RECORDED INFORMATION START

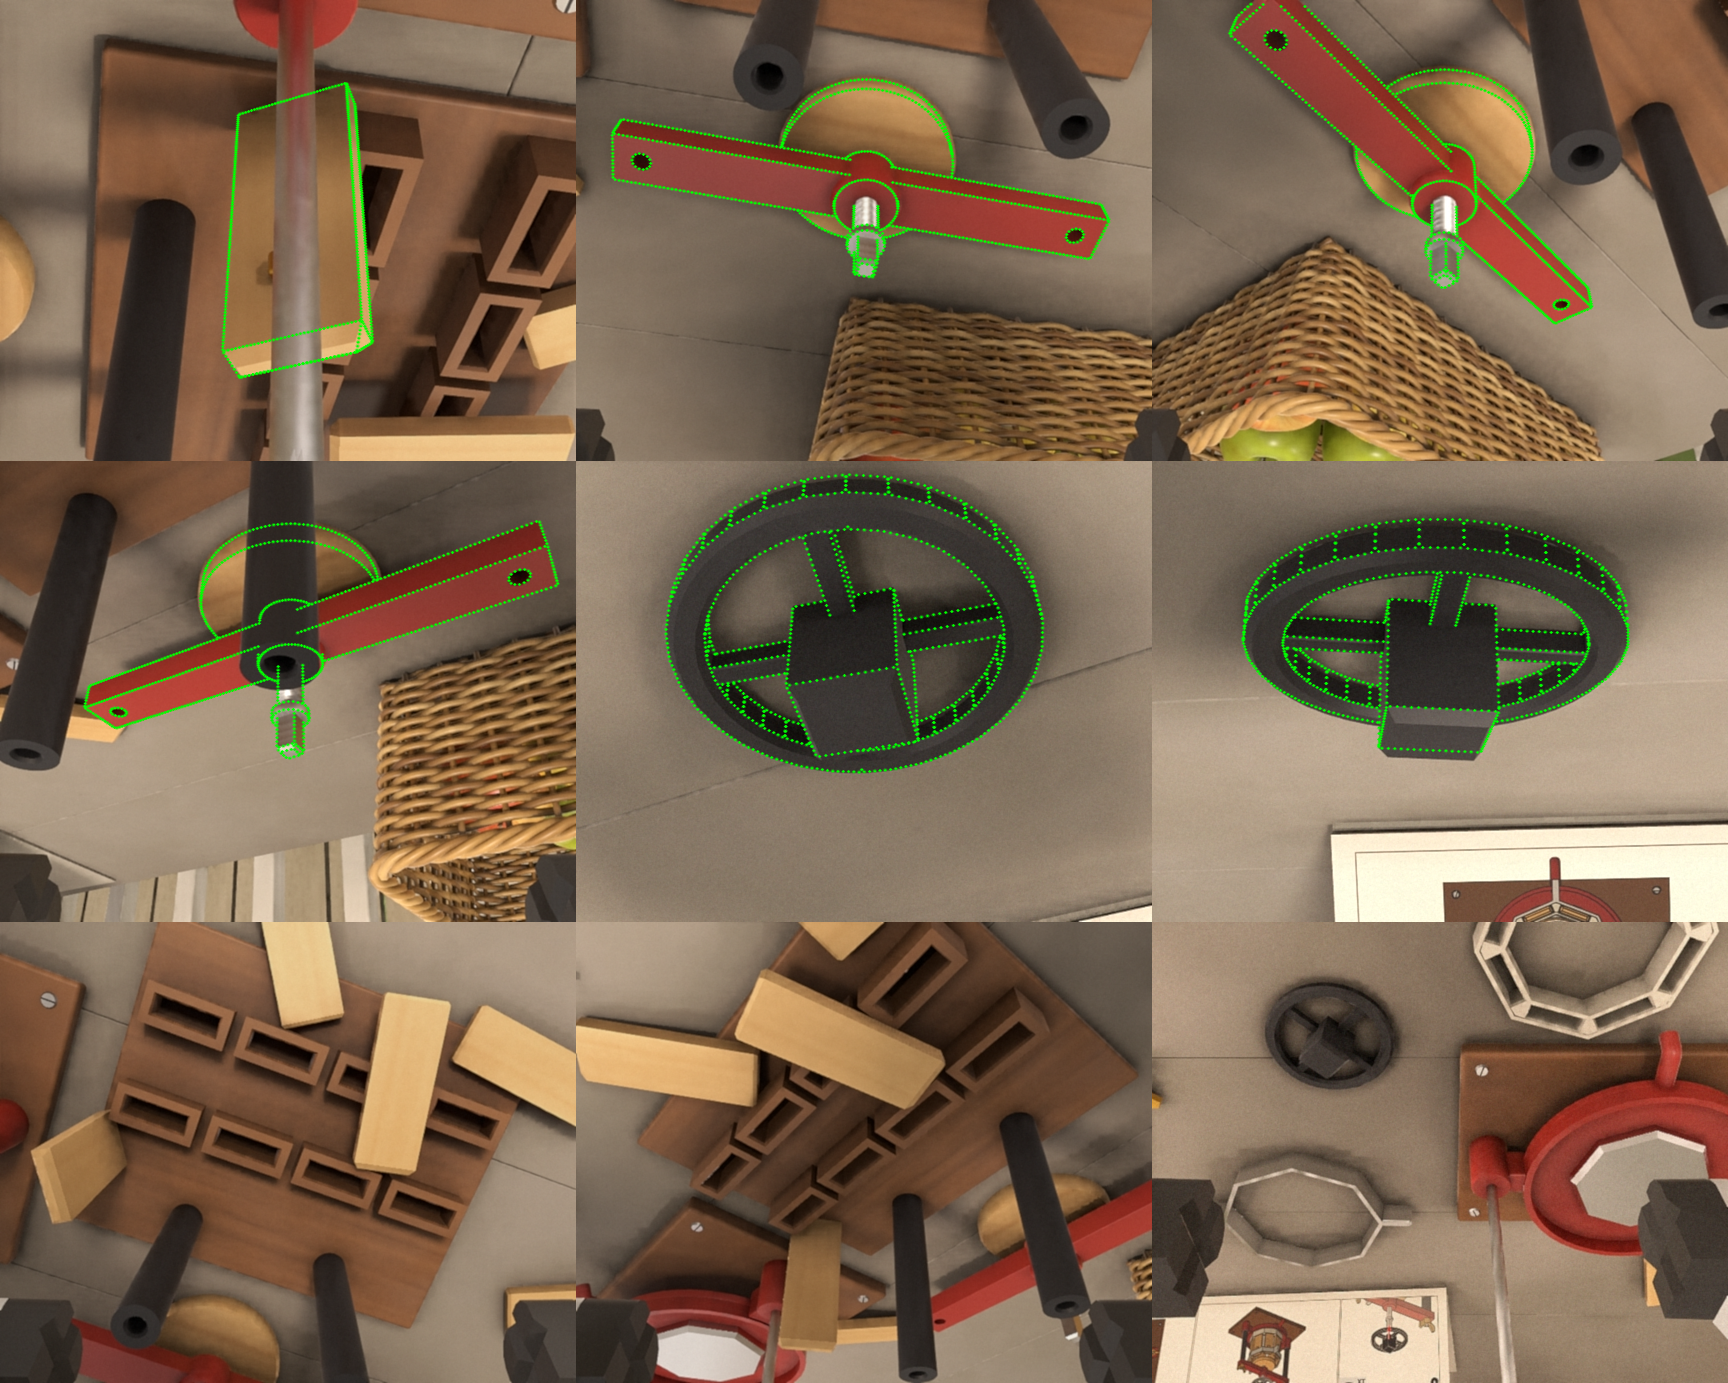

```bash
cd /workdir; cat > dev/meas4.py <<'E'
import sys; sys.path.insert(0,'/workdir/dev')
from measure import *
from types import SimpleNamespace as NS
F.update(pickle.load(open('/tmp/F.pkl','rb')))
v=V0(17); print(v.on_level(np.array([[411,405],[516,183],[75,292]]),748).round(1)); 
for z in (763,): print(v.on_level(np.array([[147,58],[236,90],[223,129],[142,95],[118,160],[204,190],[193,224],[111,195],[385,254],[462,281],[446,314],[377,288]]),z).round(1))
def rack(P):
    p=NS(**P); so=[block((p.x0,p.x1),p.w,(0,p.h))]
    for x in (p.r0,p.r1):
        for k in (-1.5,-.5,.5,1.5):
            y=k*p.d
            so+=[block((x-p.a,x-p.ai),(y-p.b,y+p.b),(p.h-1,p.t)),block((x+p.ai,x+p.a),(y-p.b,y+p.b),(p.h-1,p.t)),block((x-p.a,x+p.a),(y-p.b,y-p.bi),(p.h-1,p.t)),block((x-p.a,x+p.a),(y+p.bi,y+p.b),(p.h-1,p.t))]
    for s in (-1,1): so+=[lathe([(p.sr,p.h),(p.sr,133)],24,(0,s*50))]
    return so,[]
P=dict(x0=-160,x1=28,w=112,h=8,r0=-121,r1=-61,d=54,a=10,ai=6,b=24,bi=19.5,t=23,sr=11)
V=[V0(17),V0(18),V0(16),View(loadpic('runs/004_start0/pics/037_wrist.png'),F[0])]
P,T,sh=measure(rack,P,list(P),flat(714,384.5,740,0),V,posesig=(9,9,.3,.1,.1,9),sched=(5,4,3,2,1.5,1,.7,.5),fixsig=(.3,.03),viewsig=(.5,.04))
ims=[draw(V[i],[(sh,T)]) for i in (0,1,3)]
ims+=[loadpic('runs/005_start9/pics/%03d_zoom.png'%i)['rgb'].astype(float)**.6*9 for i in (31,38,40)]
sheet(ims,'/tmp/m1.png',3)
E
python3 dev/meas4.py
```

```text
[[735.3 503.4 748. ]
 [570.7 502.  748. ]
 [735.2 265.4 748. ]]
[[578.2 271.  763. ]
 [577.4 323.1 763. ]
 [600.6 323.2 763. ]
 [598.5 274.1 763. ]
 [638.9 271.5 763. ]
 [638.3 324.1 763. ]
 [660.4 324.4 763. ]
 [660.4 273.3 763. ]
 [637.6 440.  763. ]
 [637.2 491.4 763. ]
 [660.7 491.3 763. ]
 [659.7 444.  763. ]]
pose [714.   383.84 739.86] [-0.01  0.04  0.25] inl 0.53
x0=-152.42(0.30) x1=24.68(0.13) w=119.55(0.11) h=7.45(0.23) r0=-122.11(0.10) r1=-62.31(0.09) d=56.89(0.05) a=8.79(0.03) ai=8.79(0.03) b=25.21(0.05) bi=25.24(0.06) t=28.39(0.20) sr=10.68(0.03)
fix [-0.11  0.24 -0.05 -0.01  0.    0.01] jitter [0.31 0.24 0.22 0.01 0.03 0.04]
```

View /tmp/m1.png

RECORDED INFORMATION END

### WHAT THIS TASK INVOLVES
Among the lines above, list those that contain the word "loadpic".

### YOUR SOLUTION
V=[V0(17),V0(18),V0(16),View(loadpic('runs/004_start0/pics/037_wrist.png'),F[0])]
ims+=[loadpic('runs/005_start9/pics/%03d_zoom.png'%i)['rgb'].astype(float)**.6*9 for i in (31,38,40)]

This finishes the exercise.